Walking the Halls of Purpose
(Pictured above L-R): Prestige's Michael Loiacono and Kathy Davies, Sallie B. Howard's Dr. JoAnne Woodard, and Prestige's Ariana Holbin
“Why did God not bless me with children of my own?” Sallie B. Howard once asked.
Dr. JoAnne Woodard, a psychologist, Wilson native, and now 78-year-old founder and executive director of Sallie B. Howard Charter School, recalled her response:
“Because God knew you were destined to be a parent to tens of thousands through this school.”
Last week, our team had the privilege of seeing what that prophecy looks like in real time.
Dr. Woodard gave us a nearly two-hour tour of the campus in Wilson, NC. She does not conduct tours. She shepherds them.
Not a single class passed through the halls without her engagement. She encouraged first graders wearing costumes—an astronaut, a young Rosa Parks. She asked students about class. She praised a teacher's heroic handling of an exceptional child. She reassured a student with an injured ankle that she would still dance in the recital. She expected excellence from all.
“These children need to learn how to talk to adults,” she told us. “The best way is to engage them. They need to learn manners.” It wasn’t rehearsed or performative. It was daily discipline.
Today, the campus spans nearly 160,000 square feet and serves more than 1,200 students in grades K–12. But the school began humbly. The story began in 1989 at St. John Church. Inspired by the teachings and vision of Ms. Sallie B. Howard, Dr. Woodard founded the Youth Enrichment Program (YEP), a summer initiative designed to raise the aspirations of at-risk children. For eight years, YEP served more than 400 children each summer and impacted over 3,000 families.
From that church-based program grew one of North Carolina’s most respected charter schools. Their vision has taken students to Africa, Egypt, Cuba, India, and Alaska. It also led to a sister school in India, spearheaded by Assistant Director and Dean of Business, Sandeep Aggarwal.

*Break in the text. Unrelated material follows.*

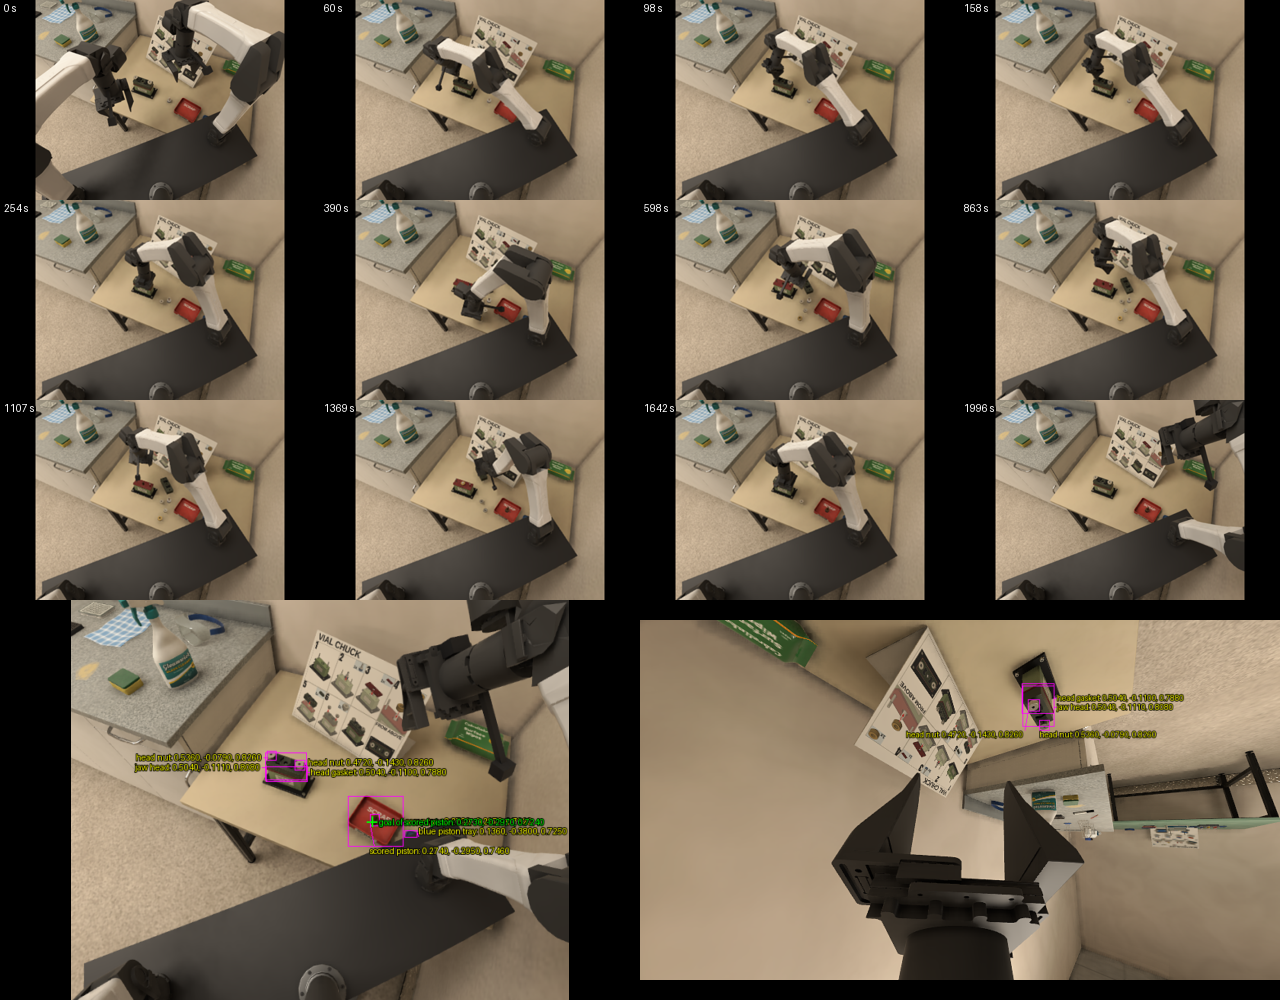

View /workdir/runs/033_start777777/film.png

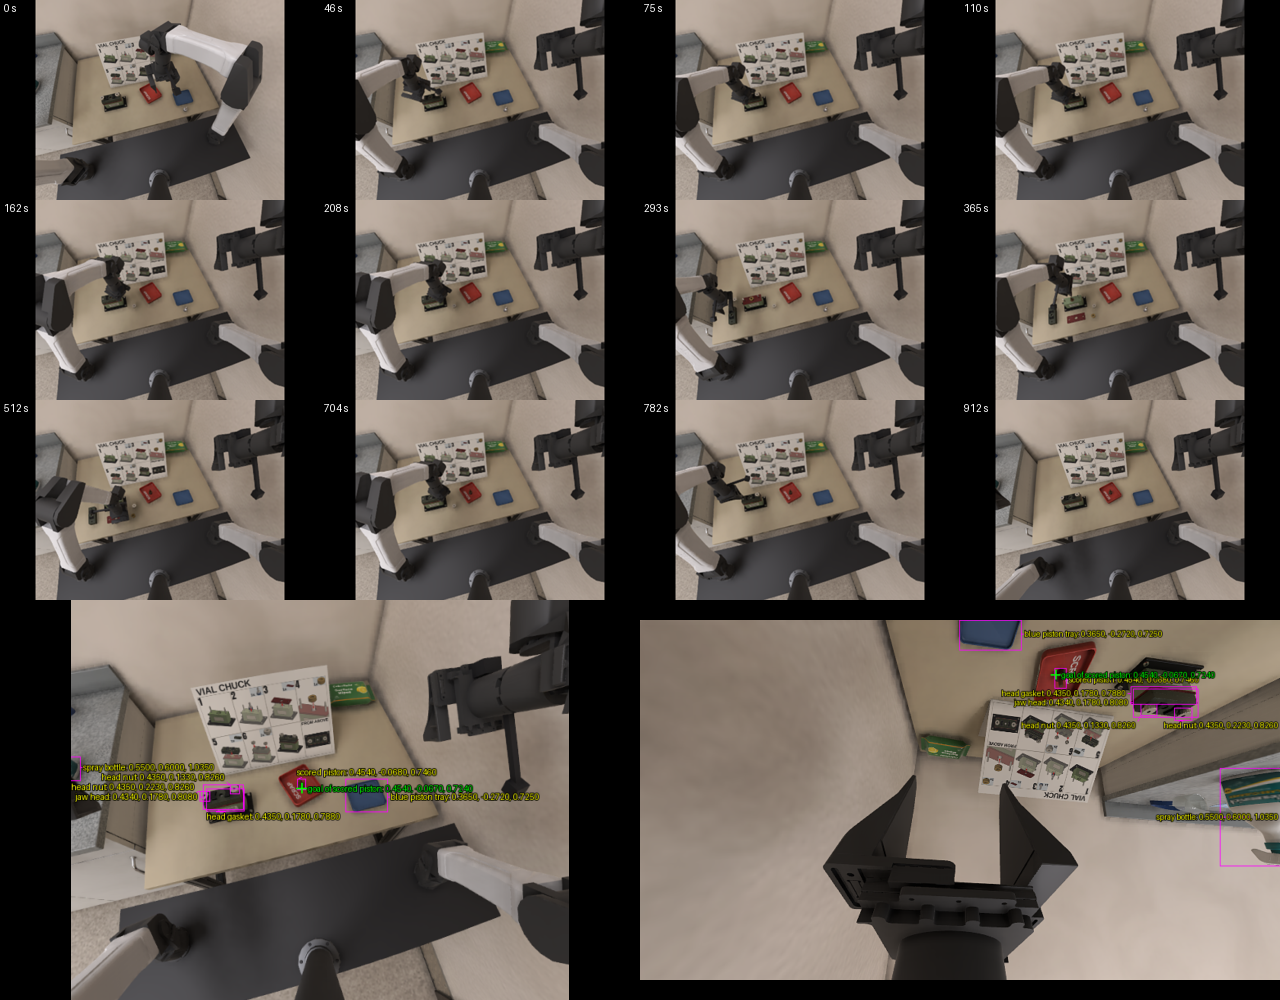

The walls carry quotes from Martin Luther King Jr. and Rosa Parks. One in particular seemed to capture the spirit of the school:
“We must accept finite disappointment, but never lose infinite hope.”
For a school committed to breaking cycles of poverty, crime, truancy, and teenage pregnancy, that line feels like the operating system of the institution.

Members of Sallie B. Howard administration with Team Prestige in front of photos of the beloved and transformational Sallie B. Howard.
Classrooms hum with energy. Preparations were underway for auditorium events. Science labs buzz. Lunch is cooked fresh each day. The building is impressive. The people are unforgettable. You feel expectation. You feel pride. You feel belief.
At the center stands a 78-year-old leader who still knows students by name.
This is why we do what we do at Prestige. Schools like Sallie B. Howard do more than educate children. They upgrade communities. They break cycles.
Their mission is to “provide every child with a world-class education that nurtures their gifts, talents, and intelligences so they become more than they ever thought they could be.”
After walking that campus, I believe them.
Perhaps Sallie B. Howard never had children of her own. Today, thousands of students call her school home. And through that legacy, she became exactly what she was meant to be: a parent to tens of thousands.